I Should Know Better But….

Been on a hiatus the last month, no dating since that jackass with the iced tea that made me buy my own drink. That left the taste of sour milk in my mouth and I was more than happy to get away, go on vacation and relish my unencumbered and celibate status.

As my life has been a series of vagabond adventures and travels, it seems as though I may be picking up and hitting the road again soon. No need to go into further explanation as this is a dating and relationship blog, not a personal diary, but I mention it because I changed my location on an online profile just to get a taste for what was out there in my potentially new city.

I was completely honest in my profile, mentioning how I travel back and forth, but likely planning to move back. After weeding through a selection of utterly undesirables and guys I might consider if I was bored, I stumbled upon a man who caught my attention in a way I haven’t seen in quite a while.

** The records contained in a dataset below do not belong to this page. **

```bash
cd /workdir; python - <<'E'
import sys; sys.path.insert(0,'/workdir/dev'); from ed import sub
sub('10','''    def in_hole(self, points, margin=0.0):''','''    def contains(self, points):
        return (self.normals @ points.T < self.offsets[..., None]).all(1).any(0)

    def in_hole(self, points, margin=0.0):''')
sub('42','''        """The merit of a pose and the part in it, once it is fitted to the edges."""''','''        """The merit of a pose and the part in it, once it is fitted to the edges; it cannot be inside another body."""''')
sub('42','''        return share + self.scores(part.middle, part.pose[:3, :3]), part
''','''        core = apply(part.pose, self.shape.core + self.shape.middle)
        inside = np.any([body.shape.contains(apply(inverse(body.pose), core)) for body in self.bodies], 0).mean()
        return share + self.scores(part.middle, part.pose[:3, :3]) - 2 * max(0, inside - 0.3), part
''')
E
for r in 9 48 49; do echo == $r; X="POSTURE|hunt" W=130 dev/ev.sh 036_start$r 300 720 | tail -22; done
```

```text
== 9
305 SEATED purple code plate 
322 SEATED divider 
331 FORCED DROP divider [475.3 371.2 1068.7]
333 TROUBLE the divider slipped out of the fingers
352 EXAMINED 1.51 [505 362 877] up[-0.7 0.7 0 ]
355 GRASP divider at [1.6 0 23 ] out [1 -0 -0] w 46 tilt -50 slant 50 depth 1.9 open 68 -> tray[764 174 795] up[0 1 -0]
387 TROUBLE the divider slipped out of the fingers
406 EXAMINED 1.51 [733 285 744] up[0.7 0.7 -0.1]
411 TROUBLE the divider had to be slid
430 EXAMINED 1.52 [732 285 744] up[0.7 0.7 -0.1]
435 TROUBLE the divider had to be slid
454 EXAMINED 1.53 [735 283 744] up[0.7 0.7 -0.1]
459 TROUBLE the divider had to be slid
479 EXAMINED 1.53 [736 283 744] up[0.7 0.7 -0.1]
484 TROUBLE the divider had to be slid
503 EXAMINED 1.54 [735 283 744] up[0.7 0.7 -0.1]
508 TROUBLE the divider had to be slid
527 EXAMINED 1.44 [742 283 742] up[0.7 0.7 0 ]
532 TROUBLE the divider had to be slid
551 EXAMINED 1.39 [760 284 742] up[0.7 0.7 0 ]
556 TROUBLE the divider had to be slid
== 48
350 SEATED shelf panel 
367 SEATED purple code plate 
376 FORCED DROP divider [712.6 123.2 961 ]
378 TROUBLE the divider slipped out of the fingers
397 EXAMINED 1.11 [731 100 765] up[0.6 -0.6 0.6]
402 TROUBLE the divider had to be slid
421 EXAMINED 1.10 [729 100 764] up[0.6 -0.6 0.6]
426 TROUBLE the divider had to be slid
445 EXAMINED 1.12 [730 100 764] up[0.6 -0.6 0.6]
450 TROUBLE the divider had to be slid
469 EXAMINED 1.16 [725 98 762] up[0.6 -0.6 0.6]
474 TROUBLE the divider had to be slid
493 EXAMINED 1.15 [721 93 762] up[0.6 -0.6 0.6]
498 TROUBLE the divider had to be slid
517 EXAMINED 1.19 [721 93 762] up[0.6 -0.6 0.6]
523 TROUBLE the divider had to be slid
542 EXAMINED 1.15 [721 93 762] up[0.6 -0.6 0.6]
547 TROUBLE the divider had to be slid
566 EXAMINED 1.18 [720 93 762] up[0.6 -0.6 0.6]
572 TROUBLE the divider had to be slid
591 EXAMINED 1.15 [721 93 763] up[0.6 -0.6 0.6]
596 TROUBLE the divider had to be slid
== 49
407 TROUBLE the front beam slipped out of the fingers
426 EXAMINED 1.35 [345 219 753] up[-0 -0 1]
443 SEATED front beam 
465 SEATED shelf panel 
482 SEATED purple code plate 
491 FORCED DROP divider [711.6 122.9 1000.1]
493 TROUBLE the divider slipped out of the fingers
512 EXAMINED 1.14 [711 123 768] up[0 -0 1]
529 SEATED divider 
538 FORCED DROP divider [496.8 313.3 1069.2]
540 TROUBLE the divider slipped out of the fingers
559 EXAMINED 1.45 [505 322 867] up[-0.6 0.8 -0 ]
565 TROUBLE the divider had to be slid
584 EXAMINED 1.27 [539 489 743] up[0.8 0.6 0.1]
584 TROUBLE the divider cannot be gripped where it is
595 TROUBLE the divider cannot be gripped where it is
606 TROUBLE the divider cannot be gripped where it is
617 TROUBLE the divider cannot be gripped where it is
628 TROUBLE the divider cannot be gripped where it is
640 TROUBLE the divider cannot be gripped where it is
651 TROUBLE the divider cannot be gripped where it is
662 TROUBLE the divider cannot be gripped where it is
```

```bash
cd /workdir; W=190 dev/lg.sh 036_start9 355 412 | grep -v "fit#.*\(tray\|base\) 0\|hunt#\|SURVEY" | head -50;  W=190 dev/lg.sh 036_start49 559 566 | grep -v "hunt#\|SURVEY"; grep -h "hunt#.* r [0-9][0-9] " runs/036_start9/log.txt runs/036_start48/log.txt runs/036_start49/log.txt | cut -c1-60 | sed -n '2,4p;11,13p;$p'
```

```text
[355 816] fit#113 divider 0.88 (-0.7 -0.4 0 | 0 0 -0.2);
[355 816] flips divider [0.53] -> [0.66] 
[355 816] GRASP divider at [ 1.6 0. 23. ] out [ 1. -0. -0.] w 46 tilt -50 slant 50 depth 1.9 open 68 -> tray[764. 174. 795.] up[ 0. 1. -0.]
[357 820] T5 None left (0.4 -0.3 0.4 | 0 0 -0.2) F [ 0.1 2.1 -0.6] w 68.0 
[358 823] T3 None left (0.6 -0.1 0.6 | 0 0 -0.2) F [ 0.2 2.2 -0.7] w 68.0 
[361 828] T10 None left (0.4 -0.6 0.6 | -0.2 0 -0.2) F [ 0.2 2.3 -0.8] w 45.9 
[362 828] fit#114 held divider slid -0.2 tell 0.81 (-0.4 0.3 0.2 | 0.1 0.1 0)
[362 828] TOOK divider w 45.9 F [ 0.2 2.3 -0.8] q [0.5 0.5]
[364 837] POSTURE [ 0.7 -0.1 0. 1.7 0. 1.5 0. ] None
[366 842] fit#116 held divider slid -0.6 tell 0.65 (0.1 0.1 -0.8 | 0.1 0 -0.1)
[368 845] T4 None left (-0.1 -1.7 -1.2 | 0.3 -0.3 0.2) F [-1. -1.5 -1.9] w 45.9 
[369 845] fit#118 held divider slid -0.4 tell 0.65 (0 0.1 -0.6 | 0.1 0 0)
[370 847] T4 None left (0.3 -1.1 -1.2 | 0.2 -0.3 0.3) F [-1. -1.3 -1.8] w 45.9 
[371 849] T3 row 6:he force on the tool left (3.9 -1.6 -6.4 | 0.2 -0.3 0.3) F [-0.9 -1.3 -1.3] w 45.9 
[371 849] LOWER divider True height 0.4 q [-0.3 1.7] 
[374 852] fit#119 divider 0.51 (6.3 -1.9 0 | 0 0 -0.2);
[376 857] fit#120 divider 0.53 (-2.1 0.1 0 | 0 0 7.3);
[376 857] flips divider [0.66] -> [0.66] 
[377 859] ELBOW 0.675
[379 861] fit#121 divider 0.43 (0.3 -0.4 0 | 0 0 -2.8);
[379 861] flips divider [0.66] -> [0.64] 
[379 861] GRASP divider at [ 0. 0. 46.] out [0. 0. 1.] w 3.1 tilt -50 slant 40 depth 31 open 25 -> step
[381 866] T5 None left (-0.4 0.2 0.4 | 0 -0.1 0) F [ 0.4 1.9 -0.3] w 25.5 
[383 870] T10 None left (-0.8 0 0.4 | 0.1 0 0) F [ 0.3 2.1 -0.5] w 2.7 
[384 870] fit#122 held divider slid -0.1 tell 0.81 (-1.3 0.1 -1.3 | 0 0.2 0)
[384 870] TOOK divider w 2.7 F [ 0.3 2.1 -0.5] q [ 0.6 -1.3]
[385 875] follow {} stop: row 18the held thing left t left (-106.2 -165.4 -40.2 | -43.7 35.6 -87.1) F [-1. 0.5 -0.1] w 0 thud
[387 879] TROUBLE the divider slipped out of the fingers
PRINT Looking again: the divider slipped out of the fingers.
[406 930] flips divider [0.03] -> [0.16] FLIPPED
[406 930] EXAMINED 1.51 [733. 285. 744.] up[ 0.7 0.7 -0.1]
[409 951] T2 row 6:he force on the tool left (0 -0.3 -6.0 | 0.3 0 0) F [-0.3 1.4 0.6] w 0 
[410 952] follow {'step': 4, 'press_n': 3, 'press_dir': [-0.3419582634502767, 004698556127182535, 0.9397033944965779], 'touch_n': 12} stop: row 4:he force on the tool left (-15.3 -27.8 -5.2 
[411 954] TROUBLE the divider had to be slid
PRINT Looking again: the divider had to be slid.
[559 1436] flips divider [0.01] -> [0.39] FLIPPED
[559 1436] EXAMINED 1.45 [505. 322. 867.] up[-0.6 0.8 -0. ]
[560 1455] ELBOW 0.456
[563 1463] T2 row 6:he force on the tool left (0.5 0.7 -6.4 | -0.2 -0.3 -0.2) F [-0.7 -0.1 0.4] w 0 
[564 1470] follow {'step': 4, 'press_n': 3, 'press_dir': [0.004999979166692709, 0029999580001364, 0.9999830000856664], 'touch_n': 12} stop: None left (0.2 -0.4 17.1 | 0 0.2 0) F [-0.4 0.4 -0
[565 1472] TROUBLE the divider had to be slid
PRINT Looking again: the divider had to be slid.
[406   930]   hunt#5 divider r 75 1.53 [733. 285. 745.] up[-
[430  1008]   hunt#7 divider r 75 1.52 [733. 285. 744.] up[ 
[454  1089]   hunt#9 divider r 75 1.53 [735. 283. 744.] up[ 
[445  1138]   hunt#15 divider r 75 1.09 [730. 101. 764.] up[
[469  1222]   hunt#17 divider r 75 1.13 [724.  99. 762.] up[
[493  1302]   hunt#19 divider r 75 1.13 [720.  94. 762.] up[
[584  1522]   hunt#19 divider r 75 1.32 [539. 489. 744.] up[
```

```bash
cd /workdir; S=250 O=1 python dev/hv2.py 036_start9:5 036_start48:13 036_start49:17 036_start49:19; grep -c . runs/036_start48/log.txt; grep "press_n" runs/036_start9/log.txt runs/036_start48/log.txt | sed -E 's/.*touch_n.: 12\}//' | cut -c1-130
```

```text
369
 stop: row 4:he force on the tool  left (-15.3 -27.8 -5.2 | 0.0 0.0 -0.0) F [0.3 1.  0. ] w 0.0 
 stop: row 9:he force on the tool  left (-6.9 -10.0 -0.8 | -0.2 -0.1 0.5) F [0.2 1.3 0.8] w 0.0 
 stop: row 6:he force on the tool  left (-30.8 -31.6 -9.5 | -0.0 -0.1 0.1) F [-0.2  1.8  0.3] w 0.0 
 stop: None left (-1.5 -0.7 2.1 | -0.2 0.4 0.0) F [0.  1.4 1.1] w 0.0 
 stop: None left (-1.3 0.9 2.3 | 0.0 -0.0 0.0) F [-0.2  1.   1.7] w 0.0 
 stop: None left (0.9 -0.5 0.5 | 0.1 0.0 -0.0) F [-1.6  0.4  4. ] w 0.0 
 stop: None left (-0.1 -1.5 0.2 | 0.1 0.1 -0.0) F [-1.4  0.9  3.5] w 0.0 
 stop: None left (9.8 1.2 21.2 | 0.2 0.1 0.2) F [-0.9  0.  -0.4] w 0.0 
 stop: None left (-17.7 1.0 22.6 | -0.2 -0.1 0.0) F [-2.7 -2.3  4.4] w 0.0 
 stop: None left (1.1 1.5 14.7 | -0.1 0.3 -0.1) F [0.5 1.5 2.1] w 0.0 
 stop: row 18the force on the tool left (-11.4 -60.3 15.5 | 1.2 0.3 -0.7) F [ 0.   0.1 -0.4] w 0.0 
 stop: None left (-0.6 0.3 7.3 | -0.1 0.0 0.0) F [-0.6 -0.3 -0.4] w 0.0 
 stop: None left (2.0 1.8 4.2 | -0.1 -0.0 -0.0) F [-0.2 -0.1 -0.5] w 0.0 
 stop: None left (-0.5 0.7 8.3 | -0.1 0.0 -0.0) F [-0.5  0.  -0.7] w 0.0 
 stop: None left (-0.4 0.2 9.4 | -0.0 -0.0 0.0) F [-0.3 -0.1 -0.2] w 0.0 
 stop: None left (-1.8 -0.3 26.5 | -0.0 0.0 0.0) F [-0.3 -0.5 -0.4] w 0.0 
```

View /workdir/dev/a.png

He had 7 or 8 photos up in various locales and poses, one more fetching than the next. Right up my alley, so cute I wanted to literally jump into the computer screen and crawl into his lap. The kind of guy I know without question I will be attracted to and wanting to jump his bones before the main course is served. Add to that a compatibility rating of 95%. Ninety-five fucking percent with only 2% chance of becoming enemies. Sounds ridiculous I know, but the way okcupid.com works is actually based on the metrics of some very vague and very specific questions about preferences, beliefs, opinions and stances on topics in ethics, sex, lifestyle, dating and “other.” If I’m answering 200+ questions on my beliefs, preferences and lifestyle choices, there’s going to be some accuracy on this rating system. The method of course, does not account for physical attraction, but that goes without saying.

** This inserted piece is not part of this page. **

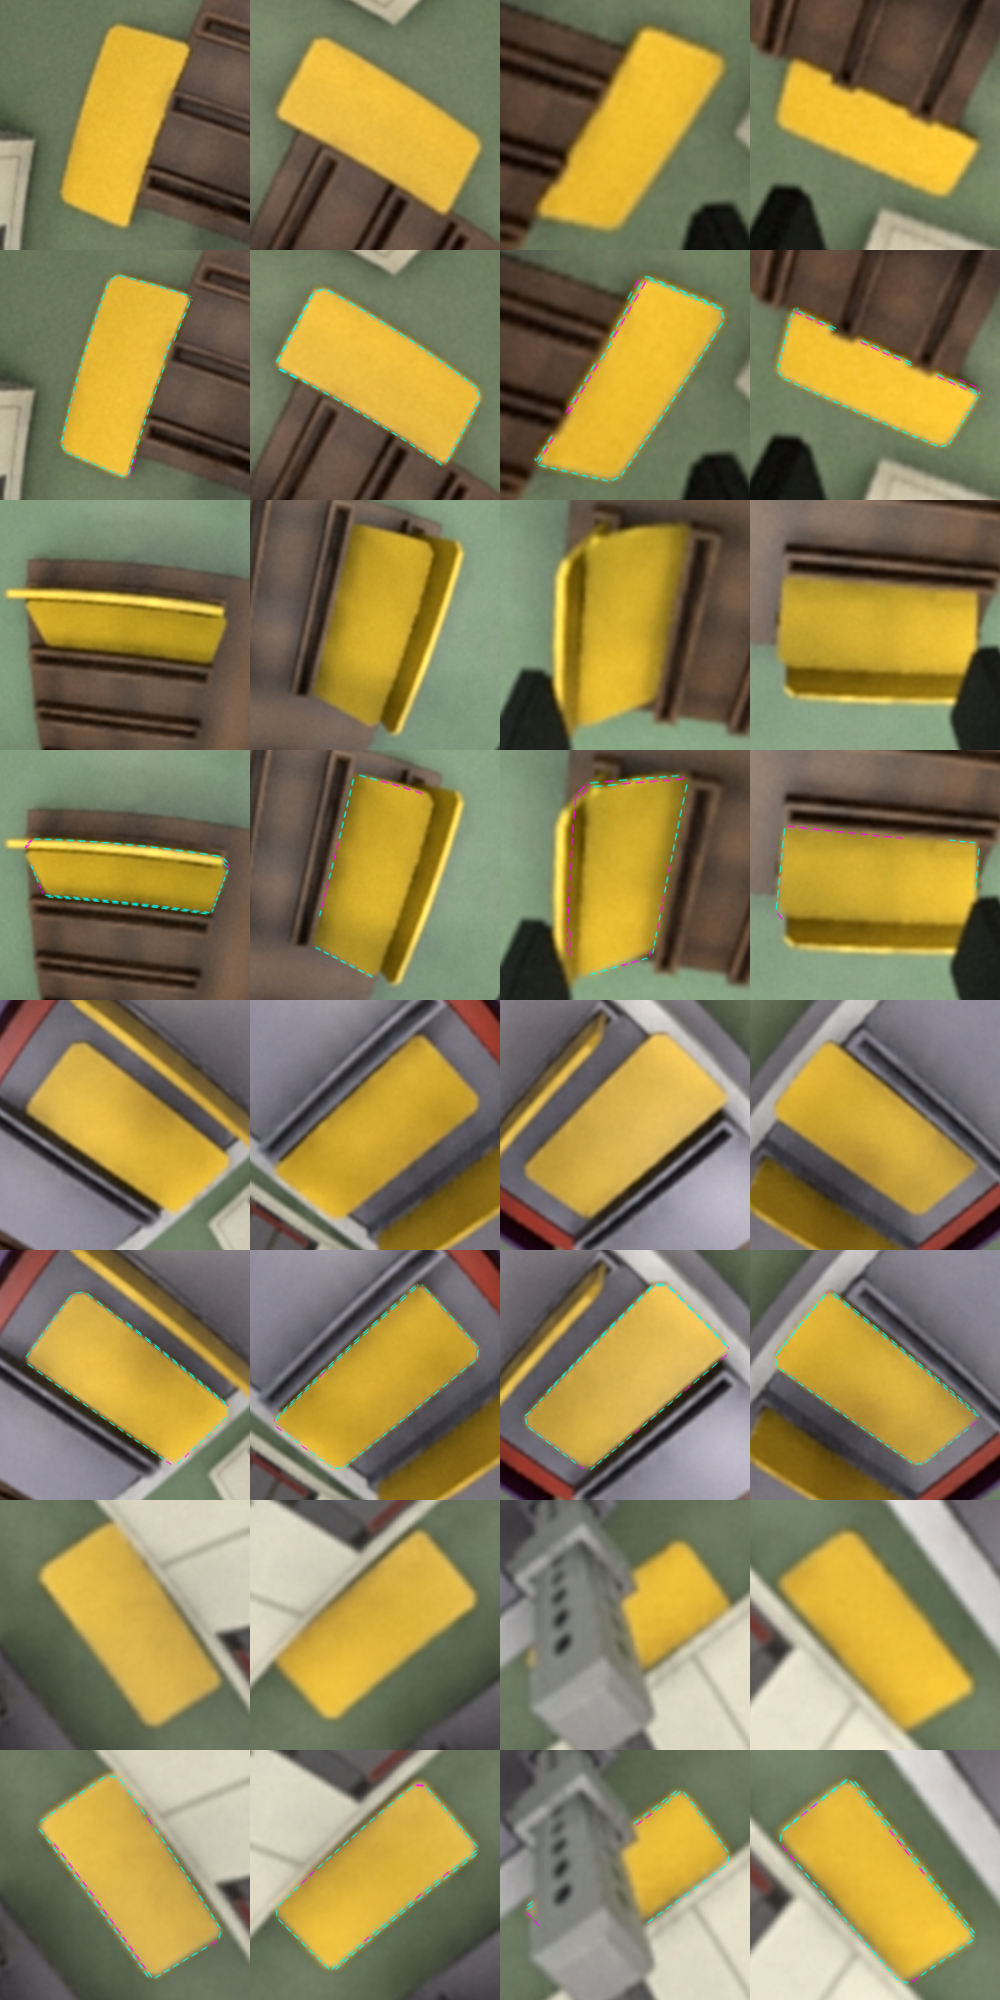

So as far as the photos, check. Compatibility, check. Obvious flaws, red flags or baggage listed? Nope. Check. Has a job/career, check. Similar interests, check. Oh, and did I mention I wanna rape him? I’ve never met him and I already feel like a giddy school girl. This is where it gets bad and I should know better. He’s perfect on paper, and that’s never a good thing. Besides it likely not being true, all it does is build my expectations and anticipation and that’s never a good thing when drawn out over a long period of time.

Taking a step back, he invited me for drinks while I was in town, but due to my schedule and him having to work we couldn’t coordinate getting together. We playfully texted back and forth and he asked when I’d be back in town again. I mentioned that I’d likely return in the next few weeks unless he was interested in a road trip. (Just putting it out there, I figured). He was into it, although I’m not sure exactly what those parameters would be. Nothing ventured nothing gained I figure. He said we should get together and plan something for the second week of September. This of course feels like a lifetime and I’m well aware that is just ample time for me to obsess and him to meet someone else or lose interest. Great!

Do I keep the banter going? Will that make me look too interested? Do I play cool and risk him losing interest? Out of sight out of mind. It all brings about the question I often ponder…..Do men and women get more excited about meeting someone for the first time with the anticipation of the unknown and the hope and promise that brings?…..or the second date after you’ve already met the person and know what you’re getting?

I have no answers but I do know that any time a guy has gone over the top in almost obsessive behavior (i.e.: Still Married Guy) it surely leads to a rapid demise of whatever pipe dream they had in their heads. If they are soooo into you before even meeting, it’s almost certainly a red flag and grounds for disappointment.

Been there done that. Let’s see how this plays out.

8 responses to “I Should Know Better But….

  1. Nice! Find that fine line banter….you know that one :D. In my experience as a pretty bad dater, chatting too much before meeting is bad….

  2. If that was not a retorical question, Baldy suggests after the first date it is more exciting. A man with a big penis = answers to life… Just saying. Good luck! Missed reading your blog posts!

    Mistress M
    Giveheadandheart.com

  3. I’d continue the banter and go for it. Sure there’s a risk of disappointment but if you don’t go for it, you never know. X

  4. Before meeting someone, the temptation for you subconsciousness to fill gaps in your knowledge of that person with your imagination is quite big. Thus, pre-meeting communication should probably be taken with a grain of salt, but you seem to have that figured out already anyway.

    A road trip seems quite a step forward, so reducing communication before in order to not seem to eager seems a little counter-intuitive. How about a phone call? Talking to someone (even over the phone) tends to give you a better feeling of the type of person they are … making plans for a road trip would be a good excuse for a call.